COP 26 Glasgow Membahas Potensi Unik Pertanian Demi Atasi Perubahan Iklim
jpnn.com, JAKARTA - Pekan pertama Konferensi Tingkat Tinggi (KTT) Perubahan Iklim PBB atau Conference of the Parties (COP26) yang diselenggarakan di Glasgow, Inggris mulai 31 Oktober lalu, telah selesai membahas isu penting terkait dengan kerentanan pertanian terhadap perubahan iklim dan penanganan ketahanan pangan.
“Koronivia Joint Work on Agriculture (KJWA) adalah keputusan penting di bawah Konvensi Kerangka Kerja PBB tentang Perubahan Iklim (UNFCCC) yang mengakui potensi unik pertanian dalam mengatasi perubahan iklim,” ungkap Dirjen Pengendalian Perubahan Iklim Kementerian Lingkungan Hidup dan Kehutanan (KLHK) Laksmi Dhewanthi dalam keterangan tertulis dari Glasgow, Senin (8/11/2021).
Laksmi ikut hadir dalam pertemuan hingga Sabtu tengah malam waktu Inggris itu.

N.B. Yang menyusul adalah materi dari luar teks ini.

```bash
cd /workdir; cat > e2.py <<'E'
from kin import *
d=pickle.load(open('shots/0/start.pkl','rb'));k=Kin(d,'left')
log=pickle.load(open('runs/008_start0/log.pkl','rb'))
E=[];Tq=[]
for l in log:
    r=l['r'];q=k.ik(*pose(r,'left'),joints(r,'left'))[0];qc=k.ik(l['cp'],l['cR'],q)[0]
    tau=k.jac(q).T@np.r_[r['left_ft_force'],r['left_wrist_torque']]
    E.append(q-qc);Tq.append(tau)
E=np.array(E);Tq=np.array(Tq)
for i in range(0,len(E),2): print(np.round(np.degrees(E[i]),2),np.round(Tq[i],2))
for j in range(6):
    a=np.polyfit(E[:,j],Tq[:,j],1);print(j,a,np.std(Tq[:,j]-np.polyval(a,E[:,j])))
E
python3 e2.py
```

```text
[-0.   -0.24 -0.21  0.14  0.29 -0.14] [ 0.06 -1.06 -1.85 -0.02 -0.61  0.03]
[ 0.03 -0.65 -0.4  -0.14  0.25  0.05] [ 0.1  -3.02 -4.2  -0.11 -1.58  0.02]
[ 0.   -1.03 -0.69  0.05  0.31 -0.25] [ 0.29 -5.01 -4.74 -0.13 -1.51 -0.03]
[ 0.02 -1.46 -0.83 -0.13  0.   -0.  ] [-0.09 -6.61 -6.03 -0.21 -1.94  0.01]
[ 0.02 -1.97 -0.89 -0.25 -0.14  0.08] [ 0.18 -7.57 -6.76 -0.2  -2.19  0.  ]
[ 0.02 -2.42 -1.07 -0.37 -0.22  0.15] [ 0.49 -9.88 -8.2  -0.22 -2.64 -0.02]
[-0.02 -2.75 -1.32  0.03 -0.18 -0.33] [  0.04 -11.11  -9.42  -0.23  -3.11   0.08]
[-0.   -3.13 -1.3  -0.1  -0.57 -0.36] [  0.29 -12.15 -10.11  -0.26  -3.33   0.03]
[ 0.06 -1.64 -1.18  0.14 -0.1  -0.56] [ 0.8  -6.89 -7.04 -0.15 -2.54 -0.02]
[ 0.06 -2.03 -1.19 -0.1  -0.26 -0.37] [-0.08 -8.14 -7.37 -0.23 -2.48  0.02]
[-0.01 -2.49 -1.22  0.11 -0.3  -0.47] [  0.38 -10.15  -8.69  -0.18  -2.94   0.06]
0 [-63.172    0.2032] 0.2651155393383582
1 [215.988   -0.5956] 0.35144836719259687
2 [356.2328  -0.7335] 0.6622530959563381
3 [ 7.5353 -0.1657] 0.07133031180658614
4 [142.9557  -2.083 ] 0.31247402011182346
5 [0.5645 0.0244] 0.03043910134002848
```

Dari 5 rangkaian seri pertemuan penting yang dilakukan paralel dalam COP26, dua diantaranya adalah agenda Subsidiary Body for Scientific and Technological Advice (SBSTA) dan Subsidiary Body for Implementation (SBI) mendapat mandat untuk melakukan pembahasan hingga 6 November lalu dan sudah selesai.
Pertemuan ini mengadopsi beberapa keputusan-keputusan yang memang sampai tahap SBSTA dan SBI, ada pula isu-isu yang akan dilaporkan pada presidensi dan akan dilanjutkan sesi CMP 16, CMA3, maupun di COP26.
Baik SBI dan SBSTA sudah mengadopsi keputusan terkait hasil work frame dari Koronivia Joint Work on Agriculture (KJWA).
Jadi, pada prinsipnya KJWA merupakan salah satu keputusan penting di bawah Konvensi Kerangka Kerja PBB tentang Perubahan Iklim (UNFCCC) yang mengakui potensi unik pertanian dalam mengatasi perubahan iklim.
Lebih lanjut Laksmi mengatakan terkait kerentanan pertanian dan ketahanan pangan ini diputuskan di COP 23 tahun 2017 di Bonn, yang meminta Subsidiary Body for Scientific and Technological Advice (SBSTA) dan Subsidiary Body for Implementation (SBI) untuk bersama-sama menangani masalah yang berkaitan dengan pertanian. Termasuk melalui lokakarya dan pertemuan ahli, bekerja dengan badan-badan yang dibentuk berdasarkan Konvensi dan mempertimbangkan kerentanan pertanian terhadap perubahan iklim dan pendekatan untuk menangani ketahanan pangan.